MySpace suicide mum handed mixed verdict
Posted on 27 Nov 2008 at 14:29
The mother accused of driving a 13-year-old girl to suicide through MySpace has been acquitted of the most serious charge levelled against her.
Lori Drew was found guilty of three misdemeanor counts related to her role in setting up a MySpace account in the name of a fictitious 16-year-old boy.
However, the US District Court jury cleared her of three hacking felonies that alleged she gained unauthorised access to MySpace in order to inflict emotional damage on Megan Meier. The jury was deadlocked on a fourth count of conspiracy.
Drew, who created the fake profile after her daughter and Meier had a falling out, showed no reaction as the verdicts were read and declined to answer questions from reporters as she left the courtroom.
The Missouri woman will face a sentence ranging from probation to three years behind bars for the misdemeanor convictions. She could have been sent to federal prison for up to 20 years if she had been convicted on the felony charges.

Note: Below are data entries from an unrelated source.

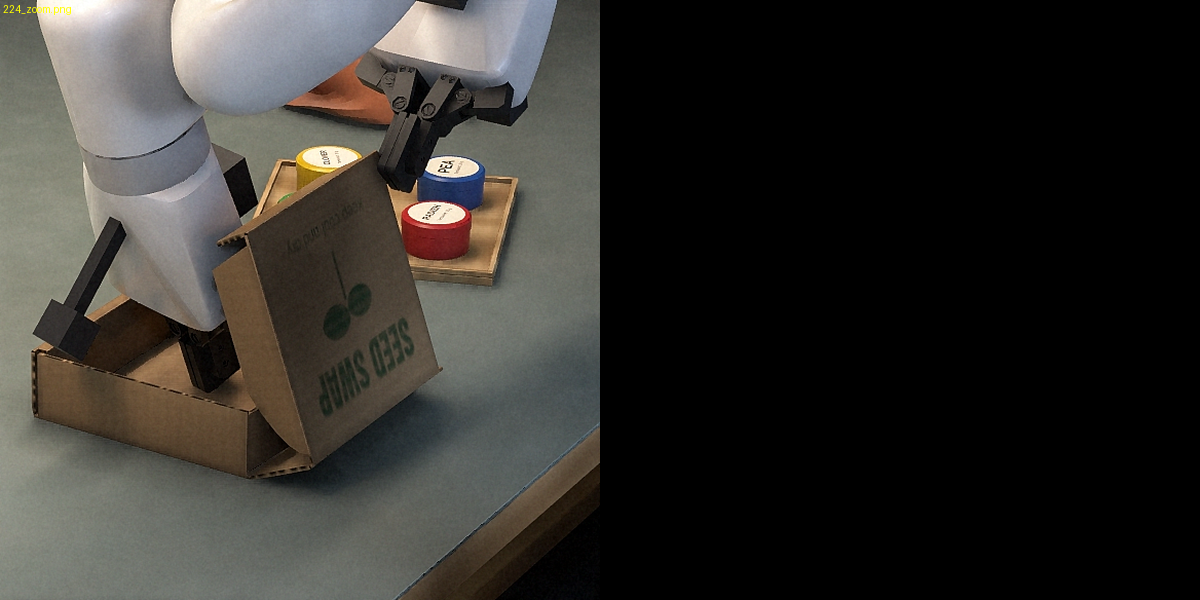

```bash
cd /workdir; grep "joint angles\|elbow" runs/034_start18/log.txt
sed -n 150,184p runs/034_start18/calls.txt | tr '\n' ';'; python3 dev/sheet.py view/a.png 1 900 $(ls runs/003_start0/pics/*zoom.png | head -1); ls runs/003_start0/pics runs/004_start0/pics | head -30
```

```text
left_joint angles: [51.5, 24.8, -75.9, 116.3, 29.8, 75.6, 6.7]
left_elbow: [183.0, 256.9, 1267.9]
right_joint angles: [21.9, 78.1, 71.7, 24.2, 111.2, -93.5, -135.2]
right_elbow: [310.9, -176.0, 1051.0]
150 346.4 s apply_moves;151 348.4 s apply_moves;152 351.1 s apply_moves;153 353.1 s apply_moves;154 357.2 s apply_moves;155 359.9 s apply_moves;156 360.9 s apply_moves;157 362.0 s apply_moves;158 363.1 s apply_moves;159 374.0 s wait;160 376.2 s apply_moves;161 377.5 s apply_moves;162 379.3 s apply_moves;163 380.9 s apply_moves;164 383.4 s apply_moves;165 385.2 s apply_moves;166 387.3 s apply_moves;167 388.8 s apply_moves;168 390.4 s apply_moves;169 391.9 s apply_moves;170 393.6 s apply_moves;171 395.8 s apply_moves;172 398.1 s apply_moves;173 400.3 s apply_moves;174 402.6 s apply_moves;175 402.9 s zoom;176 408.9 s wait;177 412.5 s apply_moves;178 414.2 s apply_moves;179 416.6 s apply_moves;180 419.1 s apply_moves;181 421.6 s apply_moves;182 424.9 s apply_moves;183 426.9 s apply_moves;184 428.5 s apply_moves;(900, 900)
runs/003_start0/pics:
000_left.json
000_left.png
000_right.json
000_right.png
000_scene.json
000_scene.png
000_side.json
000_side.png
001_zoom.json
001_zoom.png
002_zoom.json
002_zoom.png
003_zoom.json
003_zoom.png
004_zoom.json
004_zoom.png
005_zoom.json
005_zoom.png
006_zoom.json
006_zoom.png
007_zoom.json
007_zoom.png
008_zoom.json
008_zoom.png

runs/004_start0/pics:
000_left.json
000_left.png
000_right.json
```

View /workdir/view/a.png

Prosecutors say Drew and others created the fake MySpace persona of a 16-year-old boy to woo Meier for several weeks, then abruptly ended the relationship saying the world would be better off without her.

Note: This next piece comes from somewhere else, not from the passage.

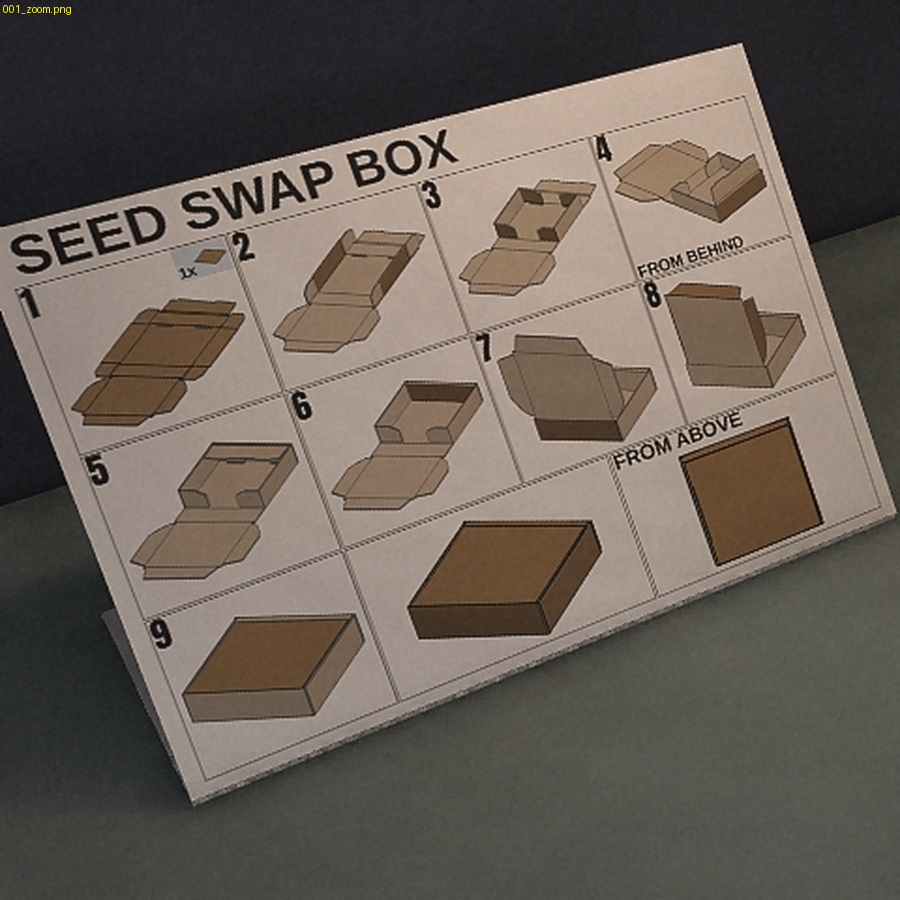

Meier hanged herself in October 2006, just hours after she had read those final messages.
Prosecutors claim Drew, her daughter and a teenage employee created the profile to embarrass Meier publicly and get back at her for saying bad things about Drew's daughter.
Juror Shirley Hanley admitted outside of court that she and her fellow panelists cleared Drew of the more serious charges because they could not be sure who typed the MySpace messages that so upset Megan.
"This is about justice," Tina Meier, Megan's mother, said after the verdict. "It's justice not only for Megan but it's justice for everybody who has had to go through this with the computer and being harassed."
Compromise verdict
Experts say the indictment, which was handed down in Los Angeles after Missouri authorities declined to prosecute Drew, was a first of its kind and an awkward fit for the federal statute on which it was based.
"I'm not surprised at all at the verdict. It's what prosecutors commonly call a compromise verdict," says former federal prosecutor Rebecca Lonergan. "The main problem is that the charges weren't about the suicide. They were about computer hacking, essentially."
Lonergan claims she has already heard from members of Congress who wanted to write new laws that specifically address cyber-bullying and harassment.